Pig and the Lady is in my blood. I’m there Wednesday nights at the Blaisdell farmers’ market, Thursday nights in Kailua if I miss Wednesday; and every other Saturday, when they set up Noodle Bar at Taste in Kakaako, I often show up after dinner. Their popup dinners? I’ve been to most. I love the Vietnamese dishes Mama Le inspires, and the French-Southeast Asian-West Coast riffs that Andrew Le puts on my plate.
Which is all a long way of saying this is not a review. Pig and the Lady’s latest popup, a five-course menu served as diners watched the movie that inspired it, had me yelling “hana hou!” before the lights even dimmed. The movie was “Spirited Away,” Hayao Miyazaki’s iconic anime about a spoiled girl’s unwitting journey into the land of spirits, and the dinner was a near-exact replica of the one Le served earlier in March to a standing ovation at the South by Southwest conference in Austin, Texas.
It’s a whole new spin on dinner and a movie, for us in Honolulu at least. You wouldn’t know it from passing by, but r/d, a small bookshop on Auahi Street in Kakaako, has ceilings that soar to two stories, allowing for an ample screen to scroll down before three rows of tables with seating spaced and tiered to afford clear views for 30 people.
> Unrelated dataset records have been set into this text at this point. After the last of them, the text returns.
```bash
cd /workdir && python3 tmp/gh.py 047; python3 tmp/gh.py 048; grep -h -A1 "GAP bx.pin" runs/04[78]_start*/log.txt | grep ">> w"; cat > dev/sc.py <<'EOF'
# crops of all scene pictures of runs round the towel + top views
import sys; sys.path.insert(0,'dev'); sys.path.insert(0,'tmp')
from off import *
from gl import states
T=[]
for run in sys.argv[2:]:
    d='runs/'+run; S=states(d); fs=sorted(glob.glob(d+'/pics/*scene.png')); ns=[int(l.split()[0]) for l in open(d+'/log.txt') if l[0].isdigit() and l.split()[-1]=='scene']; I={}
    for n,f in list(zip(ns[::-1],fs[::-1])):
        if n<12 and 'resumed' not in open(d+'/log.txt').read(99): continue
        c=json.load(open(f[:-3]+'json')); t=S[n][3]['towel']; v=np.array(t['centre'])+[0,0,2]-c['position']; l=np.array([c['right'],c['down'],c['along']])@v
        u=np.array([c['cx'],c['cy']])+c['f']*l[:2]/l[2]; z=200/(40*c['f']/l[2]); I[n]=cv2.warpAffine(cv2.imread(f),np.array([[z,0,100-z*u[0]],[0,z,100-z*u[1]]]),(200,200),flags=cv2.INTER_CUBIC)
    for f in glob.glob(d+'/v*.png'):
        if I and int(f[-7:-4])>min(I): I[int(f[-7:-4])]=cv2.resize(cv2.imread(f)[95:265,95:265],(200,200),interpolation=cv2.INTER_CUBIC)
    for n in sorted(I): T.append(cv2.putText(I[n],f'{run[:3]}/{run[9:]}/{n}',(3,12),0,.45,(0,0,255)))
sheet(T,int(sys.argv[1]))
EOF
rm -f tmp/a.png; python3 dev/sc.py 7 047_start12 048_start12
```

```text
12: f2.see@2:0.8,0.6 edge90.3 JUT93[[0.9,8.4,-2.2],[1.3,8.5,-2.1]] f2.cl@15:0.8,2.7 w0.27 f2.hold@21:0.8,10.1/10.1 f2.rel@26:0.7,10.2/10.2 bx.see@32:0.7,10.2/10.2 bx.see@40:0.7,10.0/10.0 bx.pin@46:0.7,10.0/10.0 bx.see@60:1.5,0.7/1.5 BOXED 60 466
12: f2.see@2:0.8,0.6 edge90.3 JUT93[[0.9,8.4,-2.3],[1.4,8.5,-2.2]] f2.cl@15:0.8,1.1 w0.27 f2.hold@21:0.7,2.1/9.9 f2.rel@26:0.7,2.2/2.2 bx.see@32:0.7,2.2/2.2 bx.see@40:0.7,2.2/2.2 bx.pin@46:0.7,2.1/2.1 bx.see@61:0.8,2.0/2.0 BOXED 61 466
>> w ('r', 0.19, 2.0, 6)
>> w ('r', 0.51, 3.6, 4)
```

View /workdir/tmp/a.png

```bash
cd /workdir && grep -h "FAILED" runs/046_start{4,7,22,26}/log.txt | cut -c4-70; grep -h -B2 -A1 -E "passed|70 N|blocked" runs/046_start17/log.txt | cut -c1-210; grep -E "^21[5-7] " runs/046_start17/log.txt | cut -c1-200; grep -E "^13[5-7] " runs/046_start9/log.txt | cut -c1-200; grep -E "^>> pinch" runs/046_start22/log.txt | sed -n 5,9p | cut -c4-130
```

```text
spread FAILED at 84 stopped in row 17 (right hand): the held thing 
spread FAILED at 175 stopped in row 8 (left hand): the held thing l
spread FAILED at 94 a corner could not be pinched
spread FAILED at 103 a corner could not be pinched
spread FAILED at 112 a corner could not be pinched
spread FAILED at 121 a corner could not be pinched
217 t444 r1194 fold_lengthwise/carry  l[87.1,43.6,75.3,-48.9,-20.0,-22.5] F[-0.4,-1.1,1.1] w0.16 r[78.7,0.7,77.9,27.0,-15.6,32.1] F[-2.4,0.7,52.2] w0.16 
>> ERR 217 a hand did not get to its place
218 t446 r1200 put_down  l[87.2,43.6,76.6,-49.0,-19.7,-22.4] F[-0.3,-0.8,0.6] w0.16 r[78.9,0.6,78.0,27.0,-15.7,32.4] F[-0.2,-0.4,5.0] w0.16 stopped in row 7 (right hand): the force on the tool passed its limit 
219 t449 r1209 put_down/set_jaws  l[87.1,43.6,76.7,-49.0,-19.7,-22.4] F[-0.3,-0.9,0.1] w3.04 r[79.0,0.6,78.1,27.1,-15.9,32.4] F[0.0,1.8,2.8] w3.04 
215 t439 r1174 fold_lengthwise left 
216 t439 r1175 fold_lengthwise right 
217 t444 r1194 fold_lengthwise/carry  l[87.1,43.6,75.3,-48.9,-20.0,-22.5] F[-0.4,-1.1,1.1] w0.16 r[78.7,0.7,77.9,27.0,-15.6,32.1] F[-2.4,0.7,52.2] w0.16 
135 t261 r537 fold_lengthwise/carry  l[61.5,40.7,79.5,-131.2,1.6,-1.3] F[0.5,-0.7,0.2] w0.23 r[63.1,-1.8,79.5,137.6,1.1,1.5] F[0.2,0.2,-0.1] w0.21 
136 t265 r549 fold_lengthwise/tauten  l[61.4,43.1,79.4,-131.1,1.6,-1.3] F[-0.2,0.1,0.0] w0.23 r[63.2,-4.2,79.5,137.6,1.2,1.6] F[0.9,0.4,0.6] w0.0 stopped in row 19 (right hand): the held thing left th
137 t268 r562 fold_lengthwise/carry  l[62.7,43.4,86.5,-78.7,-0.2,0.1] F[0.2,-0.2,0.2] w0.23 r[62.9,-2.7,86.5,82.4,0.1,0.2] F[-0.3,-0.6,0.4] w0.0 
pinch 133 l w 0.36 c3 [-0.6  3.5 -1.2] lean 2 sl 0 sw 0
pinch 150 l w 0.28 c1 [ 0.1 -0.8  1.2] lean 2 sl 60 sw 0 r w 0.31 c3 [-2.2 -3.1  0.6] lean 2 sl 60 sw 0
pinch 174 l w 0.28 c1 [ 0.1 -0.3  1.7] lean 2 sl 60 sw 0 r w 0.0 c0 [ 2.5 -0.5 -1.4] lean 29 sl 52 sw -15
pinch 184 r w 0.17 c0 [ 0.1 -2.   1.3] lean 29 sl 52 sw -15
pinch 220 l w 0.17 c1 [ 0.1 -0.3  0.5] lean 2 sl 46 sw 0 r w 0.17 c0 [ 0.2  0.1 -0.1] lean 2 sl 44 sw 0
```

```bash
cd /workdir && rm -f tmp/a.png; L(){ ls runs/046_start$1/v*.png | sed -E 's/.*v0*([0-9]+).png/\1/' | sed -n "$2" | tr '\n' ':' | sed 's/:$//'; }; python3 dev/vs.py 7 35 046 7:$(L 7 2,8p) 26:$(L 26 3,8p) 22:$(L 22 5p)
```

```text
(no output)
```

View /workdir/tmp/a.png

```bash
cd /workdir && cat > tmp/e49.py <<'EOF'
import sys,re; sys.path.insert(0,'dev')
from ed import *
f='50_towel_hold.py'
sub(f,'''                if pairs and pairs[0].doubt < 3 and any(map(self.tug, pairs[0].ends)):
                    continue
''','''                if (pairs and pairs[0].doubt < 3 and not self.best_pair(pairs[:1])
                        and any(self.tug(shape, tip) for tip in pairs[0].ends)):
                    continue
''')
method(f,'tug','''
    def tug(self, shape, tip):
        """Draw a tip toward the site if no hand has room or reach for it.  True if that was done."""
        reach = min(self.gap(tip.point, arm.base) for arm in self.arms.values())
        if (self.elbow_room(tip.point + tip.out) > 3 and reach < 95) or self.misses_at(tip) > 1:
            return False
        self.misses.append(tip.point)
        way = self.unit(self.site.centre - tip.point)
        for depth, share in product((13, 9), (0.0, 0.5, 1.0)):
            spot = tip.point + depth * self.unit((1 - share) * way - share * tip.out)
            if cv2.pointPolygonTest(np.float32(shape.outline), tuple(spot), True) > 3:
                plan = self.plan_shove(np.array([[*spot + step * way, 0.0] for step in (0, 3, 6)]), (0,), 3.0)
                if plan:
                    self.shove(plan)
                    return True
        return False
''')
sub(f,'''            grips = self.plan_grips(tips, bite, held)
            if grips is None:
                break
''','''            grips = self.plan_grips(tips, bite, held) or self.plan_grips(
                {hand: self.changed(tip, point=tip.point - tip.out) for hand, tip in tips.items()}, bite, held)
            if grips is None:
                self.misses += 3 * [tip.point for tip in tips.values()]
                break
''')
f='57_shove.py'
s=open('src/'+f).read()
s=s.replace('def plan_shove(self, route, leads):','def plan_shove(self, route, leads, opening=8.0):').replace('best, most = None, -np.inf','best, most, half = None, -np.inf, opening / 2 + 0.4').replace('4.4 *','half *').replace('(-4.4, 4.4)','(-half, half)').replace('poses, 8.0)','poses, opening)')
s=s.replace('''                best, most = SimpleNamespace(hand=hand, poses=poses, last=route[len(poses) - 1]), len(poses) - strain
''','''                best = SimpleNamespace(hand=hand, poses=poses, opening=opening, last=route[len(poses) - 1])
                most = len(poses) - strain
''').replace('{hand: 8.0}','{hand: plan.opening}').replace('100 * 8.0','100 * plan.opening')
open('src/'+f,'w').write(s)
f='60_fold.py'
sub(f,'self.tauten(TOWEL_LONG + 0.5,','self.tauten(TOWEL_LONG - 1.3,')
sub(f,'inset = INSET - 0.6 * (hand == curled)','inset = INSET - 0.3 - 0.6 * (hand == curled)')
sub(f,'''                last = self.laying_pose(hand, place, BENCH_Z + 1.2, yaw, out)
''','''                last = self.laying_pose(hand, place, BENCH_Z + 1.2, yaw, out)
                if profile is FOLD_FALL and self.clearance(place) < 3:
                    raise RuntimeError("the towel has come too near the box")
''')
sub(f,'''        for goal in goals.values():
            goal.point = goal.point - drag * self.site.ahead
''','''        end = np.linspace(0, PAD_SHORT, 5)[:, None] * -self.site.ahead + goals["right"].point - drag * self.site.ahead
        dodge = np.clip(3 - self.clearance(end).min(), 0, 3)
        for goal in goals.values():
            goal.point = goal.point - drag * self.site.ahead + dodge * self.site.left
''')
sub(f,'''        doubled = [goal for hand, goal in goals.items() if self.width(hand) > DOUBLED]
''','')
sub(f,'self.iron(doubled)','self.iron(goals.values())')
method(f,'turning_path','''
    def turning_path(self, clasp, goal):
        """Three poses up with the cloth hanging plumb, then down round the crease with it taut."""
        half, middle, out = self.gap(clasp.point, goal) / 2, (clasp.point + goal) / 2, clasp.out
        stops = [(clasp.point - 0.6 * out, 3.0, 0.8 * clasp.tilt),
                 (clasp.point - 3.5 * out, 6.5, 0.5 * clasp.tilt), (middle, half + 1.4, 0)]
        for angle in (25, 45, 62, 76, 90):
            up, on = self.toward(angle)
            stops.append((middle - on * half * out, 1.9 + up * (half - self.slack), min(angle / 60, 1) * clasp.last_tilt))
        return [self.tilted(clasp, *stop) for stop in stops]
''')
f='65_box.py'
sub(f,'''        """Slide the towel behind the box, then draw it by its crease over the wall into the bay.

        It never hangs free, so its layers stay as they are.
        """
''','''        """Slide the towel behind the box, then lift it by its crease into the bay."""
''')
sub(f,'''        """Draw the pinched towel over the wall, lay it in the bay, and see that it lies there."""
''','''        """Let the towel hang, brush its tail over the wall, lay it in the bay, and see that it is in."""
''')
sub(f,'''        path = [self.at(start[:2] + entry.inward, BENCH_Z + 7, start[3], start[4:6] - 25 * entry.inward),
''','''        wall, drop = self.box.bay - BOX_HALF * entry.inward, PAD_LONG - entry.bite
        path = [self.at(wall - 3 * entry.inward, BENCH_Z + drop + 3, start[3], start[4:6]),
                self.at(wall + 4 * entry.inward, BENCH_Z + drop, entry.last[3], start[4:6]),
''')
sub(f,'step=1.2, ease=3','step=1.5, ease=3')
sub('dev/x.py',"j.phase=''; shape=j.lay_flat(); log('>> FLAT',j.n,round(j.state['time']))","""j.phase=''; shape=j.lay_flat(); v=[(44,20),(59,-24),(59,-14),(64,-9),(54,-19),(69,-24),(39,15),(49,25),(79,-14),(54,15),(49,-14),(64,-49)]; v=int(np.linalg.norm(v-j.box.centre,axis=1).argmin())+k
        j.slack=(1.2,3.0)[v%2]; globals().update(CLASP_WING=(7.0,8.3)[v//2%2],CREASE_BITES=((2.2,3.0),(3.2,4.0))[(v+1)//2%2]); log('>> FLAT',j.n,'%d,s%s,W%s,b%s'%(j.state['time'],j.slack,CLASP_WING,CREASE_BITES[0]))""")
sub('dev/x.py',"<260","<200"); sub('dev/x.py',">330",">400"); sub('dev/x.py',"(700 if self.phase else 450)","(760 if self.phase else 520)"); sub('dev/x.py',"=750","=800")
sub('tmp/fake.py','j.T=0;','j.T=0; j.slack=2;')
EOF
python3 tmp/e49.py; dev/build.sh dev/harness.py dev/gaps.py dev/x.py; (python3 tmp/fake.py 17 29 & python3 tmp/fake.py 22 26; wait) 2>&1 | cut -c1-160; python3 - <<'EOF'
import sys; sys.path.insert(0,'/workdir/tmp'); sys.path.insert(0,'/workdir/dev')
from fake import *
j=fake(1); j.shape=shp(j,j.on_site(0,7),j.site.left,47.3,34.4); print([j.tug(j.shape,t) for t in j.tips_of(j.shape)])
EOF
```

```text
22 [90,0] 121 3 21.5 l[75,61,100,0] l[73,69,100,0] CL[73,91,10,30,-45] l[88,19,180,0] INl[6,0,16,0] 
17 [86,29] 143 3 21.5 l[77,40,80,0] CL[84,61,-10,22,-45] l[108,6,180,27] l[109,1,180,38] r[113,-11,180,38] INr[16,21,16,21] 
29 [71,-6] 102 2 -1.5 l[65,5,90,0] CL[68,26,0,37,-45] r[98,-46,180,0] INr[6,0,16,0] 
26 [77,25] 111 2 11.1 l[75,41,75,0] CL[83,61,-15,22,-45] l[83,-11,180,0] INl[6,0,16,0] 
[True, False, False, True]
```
Decor touches featured Studio Ghibli everywhere you looked. Flags we were to wave if we needed anything featured movie characters like Chihiro, No Face and the soot balls. The menu was rooted in Japan, Vietnam and left field, as far as I could tell, with riffs veering in directions contemporary and unexpected. “I wanted it to be whimsical,” Le said, “just like Miyazaki.”
With no kitchen at r/d, Pig and the Lady brought its farmers’ market equipment and set up in the alley out back. The assembly line ran like a human chain, with plates passed from outside, down the hall and to servers stationed at the back.
And here in the foreground, watching on the right as r/d’s Ben Trevino introduces her son, is Mama Le, whose home-style Vietnamese cooking inspired the farmers’ market booths. This is the first time I’ve seen her as a guest at a Pig and the Lady popup, instead of supervising and serving. Mama Le stayed back in Honolulu while Le and his brothers Alex and Anderson went to Austin. She cried when they told her about the standing ovation. “I watch Andrew now, he does what I cannot do,” she says. “I’m so proud of my son. So proud.”
Andrew Le promises more dinner-and-movie combos. It’s what he wants to do at this point. Saturday night, the first of two nights that sold out at $69 a ticket, was mostly Pig and the Lady regulars. We were ready to eat up this new experience. We were ready to be spirited away.